When she reacted like that, I tried my best to affirm that she could make it to her car safely and told her that it wasn’t about safety. Still visibly irritated, she said that if I wanted to do it as a friend, then she’d let me, but I shouldn’t get used to it. She then took off quickly walking slightly ahead of me. I gathered my thoughts for a moment and tried to sincerely explain that it wasn’t mostly about safety, it was about value.
I told her that even though diamond is the hardest substance on Earth (I just found out this morning that there are a couple new ones that are actually quite harder) we cherish it and protect it. It’s not that it needs protection because it’s weak or feeble, it’s just that we should never take it for granted because it’s so valuable. We should instead take every opportunity we can to treat it according to the value it has. That’s how I see people, especially women.
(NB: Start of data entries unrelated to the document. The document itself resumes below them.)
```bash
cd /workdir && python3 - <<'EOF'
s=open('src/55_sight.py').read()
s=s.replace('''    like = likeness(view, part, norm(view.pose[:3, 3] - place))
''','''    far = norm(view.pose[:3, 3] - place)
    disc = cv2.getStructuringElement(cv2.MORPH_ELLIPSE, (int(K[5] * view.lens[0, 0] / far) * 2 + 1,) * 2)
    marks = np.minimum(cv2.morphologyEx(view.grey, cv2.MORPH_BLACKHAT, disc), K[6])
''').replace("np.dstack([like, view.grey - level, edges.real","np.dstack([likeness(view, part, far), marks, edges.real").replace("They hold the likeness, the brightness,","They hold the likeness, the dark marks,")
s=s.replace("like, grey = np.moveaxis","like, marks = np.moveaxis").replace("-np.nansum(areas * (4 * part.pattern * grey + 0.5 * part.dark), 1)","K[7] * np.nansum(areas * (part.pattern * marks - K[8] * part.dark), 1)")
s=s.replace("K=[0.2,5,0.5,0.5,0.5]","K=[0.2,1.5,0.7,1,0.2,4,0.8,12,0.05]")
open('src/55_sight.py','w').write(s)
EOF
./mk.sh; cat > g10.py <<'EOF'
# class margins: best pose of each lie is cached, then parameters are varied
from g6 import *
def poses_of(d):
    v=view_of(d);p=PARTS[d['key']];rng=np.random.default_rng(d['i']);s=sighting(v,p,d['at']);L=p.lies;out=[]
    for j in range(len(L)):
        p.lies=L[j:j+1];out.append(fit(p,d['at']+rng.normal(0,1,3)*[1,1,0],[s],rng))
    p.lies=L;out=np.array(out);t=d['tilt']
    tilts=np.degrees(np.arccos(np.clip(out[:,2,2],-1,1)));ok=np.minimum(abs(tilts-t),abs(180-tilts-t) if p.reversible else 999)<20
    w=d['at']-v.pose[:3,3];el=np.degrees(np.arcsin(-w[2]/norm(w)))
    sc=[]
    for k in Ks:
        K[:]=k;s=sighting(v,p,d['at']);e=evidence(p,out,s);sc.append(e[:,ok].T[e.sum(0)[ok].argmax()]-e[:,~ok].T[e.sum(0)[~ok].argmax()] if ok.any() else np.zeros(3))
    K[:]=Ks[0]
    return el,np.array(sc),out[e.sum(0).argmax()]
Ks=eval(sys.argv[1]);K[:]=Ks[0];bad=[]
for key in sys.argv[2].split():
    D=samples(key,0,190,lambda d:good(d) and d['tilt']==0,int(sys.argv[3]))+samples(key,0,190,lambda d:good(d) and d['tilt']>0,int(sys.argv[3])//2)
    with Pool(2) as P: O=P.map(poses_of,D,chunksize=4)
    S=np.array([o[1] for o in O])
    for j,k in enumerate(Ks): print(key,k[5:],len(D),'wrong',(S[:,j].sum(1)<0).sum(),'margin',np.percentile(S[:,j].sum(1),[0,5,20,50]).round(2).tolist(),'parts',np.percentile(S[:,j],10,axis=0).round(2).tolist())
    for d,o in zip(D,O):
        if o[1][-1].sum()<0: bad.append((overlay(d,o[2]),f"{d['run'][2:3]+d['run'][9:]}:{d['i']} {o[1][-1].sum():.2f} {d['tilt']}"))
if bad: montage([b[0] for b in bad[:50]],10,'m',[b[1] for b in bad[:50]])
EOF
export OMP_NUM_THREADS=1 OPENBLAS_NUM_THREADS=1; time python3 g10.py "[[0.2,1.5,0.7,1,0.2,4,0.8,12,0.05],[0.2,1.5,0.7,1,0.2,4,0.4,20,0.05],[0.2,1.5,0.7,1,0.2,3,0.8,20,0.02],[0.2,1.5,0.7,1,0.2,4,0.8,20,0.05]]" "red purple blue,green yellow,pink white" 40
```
That’s all I could say before we had made it to her truck, she turned and quickly but earnestly *slap-pounded* me (is that what you call those handshakes?!) as she usually does and hopped in just as my brother came around the building in his car.
She had let me walk her out and I explained my motives a little, but I didn’t feel like I had won anything or succeeded at something. I was just burdened for her, even sort of depressed. I know she’ll be fine and that she’ll come around because I have yet to meet a girl who hasn’t, but I was still hurt that she was hurt. I thought about how women shouldn’t have to open their own doors, and how they should constantly be served and seated, how they shouldn’t have to reject unwanted male attention, and how they should have fathers and brothers and male friends to do that for them, they should never have to defend themselves from aggression (especially male aggression), and that they shouldn’t even have to carry heavy items. Men should honor them by bearing those responsibilities for them.
Now I know that this isn’t a perfect world and that all of those things happen, that there won’t always be a guy there for her, that they aren’t all necessarily bad things, and that women actually enjoy doing some of them, and that even in the worst case, it’ll only make her stronger (assuming she doesn’t die of course!). I guess the key is that they should know that they deserve to never have to. I’m sure that most women have no idea how valuable they are, that they were the last thing God created, the very crown of all creation, and how Christ made them joint-heirs with men, how only they can bring new life into the world, how men will recognize their value and pursue them (not the other way around), how their spiritual and emotional qualities are more deep and complex than men’s and how that naturally draws them closer to God than most men and makes them relate to His infinite complexities better too (He is emotionally relating to each of the 6 billion people on Earth every second whether they’re experiencing spirit lifting bliss or a soul wrenching pain or sorrow). If no one tells them and shows them these things, they’ll never know! It’s not about being strong or weak! I honestly believe that most women are stronger than most men! They bear so much more than us on a daily basis! Besides, I promise that you will never see Barack Obama (as President) open his own door (unless it’s for his wife!), not because he can’t, but because he shouldn’t have to concern himself with such a petty task. I think that now, more than ever chivalry is absolutely essential. And not only do our women need it, our men need it too. What do you think about it?